L'un des principaux messages du concept hambourgeois est que la ville ne construirait pas un grand nombre de sites exclusivement pour les Jeux olympiques. Selon le plan officiel, 76 pour cent des sites sportifs existent déjà, tandis que 24 pour cent seraient construits temporairement puis retirés, réaffectés ou utilisés dans d'autres espaces sportifs et publics. Les halls d'exposition de Hambourg, le Millerntorstadion et la Barclay Arena sont cités comme exemples de sites existants ou adaptables. La ville souligne également que le village olympique ne serait pas un projet séparé sans usage ultérieur, mais une partie du développement déjà prévu de Science City à Bahrenfeld.
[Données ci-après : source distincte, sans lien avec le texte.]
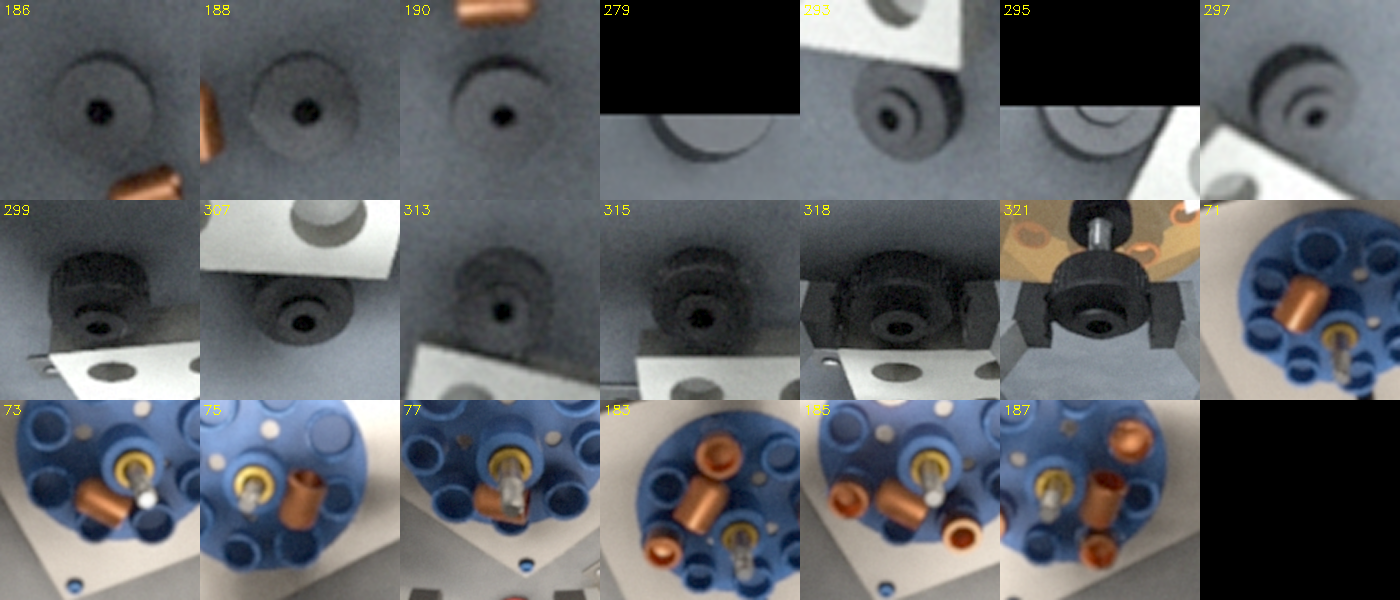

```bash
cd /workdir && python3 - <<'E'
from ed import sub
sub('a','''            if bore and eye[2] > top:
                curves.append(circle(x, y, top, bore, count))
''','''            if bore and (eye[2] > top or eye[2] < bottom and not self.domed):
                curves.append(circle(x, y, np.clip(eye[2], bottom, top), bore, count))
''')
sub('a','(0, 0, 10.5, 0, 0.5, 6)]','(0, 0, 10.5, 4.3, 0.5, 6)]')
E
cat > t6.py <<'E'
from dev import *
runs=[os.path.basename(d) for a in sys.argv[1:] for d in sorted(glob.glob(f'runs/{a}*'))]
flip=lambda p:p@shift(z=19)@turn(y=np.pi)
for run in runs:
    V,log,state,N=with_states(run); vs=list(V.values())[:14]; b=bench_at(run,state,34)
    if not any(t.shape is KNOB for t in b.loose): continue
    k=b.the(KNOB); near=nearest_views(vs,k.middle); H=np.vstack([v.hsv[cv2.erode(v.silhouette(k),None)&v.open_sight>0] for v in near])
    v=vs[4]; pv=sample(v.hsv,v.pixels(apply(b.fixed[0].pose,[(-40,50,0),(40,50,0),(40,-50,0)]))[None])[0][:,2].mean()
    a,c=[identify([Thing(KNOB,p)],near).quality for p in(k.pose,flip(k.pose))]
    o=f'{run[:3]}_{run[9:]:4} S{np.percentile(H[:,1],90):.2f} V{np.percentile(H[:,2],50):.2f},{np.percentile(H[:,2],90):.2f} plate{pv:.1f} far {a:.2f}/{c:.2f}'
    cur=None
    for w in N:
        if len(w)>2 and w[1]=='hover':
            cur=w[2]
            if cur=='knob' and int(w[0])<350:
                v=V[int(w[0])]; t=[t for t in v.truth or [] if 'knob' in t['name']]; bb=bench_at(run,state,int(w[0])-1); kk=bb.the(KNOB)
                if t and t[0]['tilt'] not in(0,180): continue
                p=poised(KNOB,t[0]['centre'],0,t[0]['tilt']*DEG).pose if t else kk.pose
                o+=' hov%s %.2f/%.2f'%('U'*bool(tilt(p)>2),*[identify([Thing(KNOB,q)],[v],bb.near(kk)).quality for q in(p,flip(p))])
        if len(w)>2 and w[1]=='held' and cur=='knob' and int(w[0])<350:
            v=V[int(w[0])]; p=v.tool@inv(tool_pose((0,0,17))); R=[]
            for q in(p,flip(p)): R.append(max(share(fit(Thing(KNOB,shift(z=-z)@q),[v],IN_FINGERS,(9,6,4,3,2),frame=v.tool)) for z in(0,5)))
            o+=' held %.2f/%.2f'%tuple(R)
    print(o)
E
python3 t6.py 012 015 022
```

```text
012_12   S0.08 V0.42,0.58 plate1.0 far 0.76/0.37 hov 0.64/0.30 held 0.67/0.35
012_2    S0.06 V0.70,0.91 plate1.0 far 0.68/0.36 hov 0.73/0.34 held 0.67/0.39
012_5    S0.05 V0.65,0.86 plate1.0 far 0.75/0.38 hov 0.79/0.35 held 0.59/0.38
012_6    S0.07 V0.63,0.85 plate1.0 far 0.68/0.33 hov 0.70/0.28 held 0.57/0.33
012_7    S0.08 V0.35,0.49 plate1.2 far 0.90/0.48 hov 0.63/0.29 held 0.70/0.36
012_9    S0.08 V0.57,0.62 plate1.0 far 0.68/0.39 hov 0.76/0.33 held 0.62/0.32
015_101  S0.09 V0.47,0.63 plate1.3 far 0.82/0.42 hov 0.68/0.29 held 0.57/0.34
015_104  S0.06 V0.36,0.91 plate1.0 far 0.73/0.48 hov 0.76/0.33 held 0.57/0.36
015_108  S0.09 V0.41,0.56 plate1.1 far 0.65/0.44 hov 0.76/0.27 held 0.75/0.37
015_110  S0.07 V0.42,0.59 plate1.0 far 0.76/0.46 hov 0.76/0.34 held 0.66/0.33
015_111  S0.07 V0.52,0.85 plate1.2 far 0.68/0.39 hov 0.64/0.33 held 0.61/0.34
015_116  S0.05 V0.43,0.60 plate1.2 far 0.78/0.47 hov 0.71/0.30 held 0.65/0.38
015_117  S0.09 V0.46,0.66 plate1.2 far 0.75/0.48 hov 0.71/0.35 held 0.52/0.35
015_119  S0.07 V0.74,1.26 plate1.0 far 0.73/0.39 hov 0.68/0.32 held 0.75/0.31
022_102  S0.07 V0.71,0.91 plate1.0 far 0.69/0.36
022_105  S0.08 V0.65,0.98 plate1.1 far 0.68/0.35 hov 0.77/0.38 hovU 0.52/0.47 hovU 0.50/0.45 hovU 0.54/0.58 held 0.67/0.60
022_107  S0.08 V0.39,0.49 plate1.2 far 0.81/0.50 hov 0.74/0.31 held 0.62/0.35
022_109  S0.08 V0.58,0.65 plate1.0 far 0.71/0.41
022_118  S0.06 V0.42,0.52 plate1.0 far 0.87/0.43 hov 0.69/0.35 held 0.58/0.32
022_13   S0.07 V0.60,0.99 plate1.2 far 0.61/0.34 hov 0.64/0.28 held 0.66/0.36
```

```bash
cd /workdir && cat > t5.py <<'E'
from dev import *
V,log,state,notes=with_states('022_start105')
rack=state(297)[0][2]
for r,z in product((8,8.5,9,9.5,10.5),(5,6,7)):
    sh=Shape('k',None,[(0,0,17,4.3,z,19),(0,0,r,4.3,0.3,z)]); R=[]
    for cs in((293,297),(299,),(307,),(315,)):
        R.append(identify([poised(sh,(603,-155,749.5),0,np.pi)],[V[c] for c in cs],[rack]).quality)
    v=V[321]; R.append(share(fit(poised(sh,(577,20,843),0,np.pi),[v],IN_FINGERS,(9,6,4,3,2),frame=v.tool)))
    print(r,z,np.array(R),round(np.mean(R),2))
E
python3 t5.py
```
Selon un rapport de l'agence dpa repris par Welt, le village olympique est conçu pour environ 15.000 athlètes hommes et femmes, et après les Jeux il devrait être transformé en environ 9.000 logements abordables. Dans une ville confrontée depuis des années à une pression sur le marché locatif, une telle annonce est présentée comme l'un des arguments clés en faveur de la candidature. Les opposants avertissent toutefois que de grands projets de développement urbain peuvent faire monter encore les prix dans les quartiers environnants, surtout si le contrôle public sur le logement et le foncier n'est pas suffisamment fort.

Les partisans de la candidature soulignent également l'effet sur les transports. Selon le concept officiel, les Jeux devraient accélérer des projets tels que les investissements dans la gare centrale, les nouvelles lignes U5 et S6, l'élargissement de l'espace pour les cyclistes et les piétons ainsi que la gestion numérique du trafic. Hambourg annonce aussi des itinéraires cyclables supplémentaires et un appui plus fort sur les transports publics. Les critiques demandent une séparation plus claire entre les projets qui seraient de toute façon construits et ceux qui sont directement liés à l'échéance olympique, car l'évaluation réaliste du coût supplémentaire de la candidature en dépend également.

Le soutien de l'économie et la question de savoir qui assume le risque

Le Sénat de Hambourg et les acteurs économiques soulignent que les entreprises locales bénéficieraient de l'organisation des Jeux, notamment dans les services, la construction, la logistique, la technologie, le tourisme et les industries créatives. Sur le site officiel de la candidature, il est indiqué qu'environ 80 pour cent des entreprises soutiennent l'ambition olympique de Hambourg. Selon le Sénat, le gouvernement fédéral soutient la candidature allemande et promet une participation financière à la future région hôte, notamment dans les investissements d'infrastructure d'importance nationale. Hambourg y voit une occasion d'attirer des fonds pour des projets prévus depuis longtemps, comme l'extension de la gare centrale.

Cependant, les informations accessibles au public ne donnent pas encore de montant définitif et détaillé de la future contribution fédérale pour Hambourg. Pour cette raison, les opposants affirment qu'une partie de la construction financière repose sur des promesses politiques et non sur des obligations contractuelles pleinement élaborées. Un problème supplémentaire est l'inflation. Le texte original avertit que, dans le débat hambourgeois, les pressions inflationnistes, les infrastructures et les coûts externes sont particulièrement examinés. Cette remarque est importante parce que les Jeux, si Hambourg entre dans le processus, ne se tiendraient que dans dix ans ou davantage. Les coûts du travail, des matériaux de construction, de l'énergie, de la sécurité et des transports peuvent changer considérablement pendant cette période. Le concept financier n'est donc pas seulement une question de prix actuels, mais aussi une question de capacité de la ville à contrôler les risques et les contrats sur une longue période.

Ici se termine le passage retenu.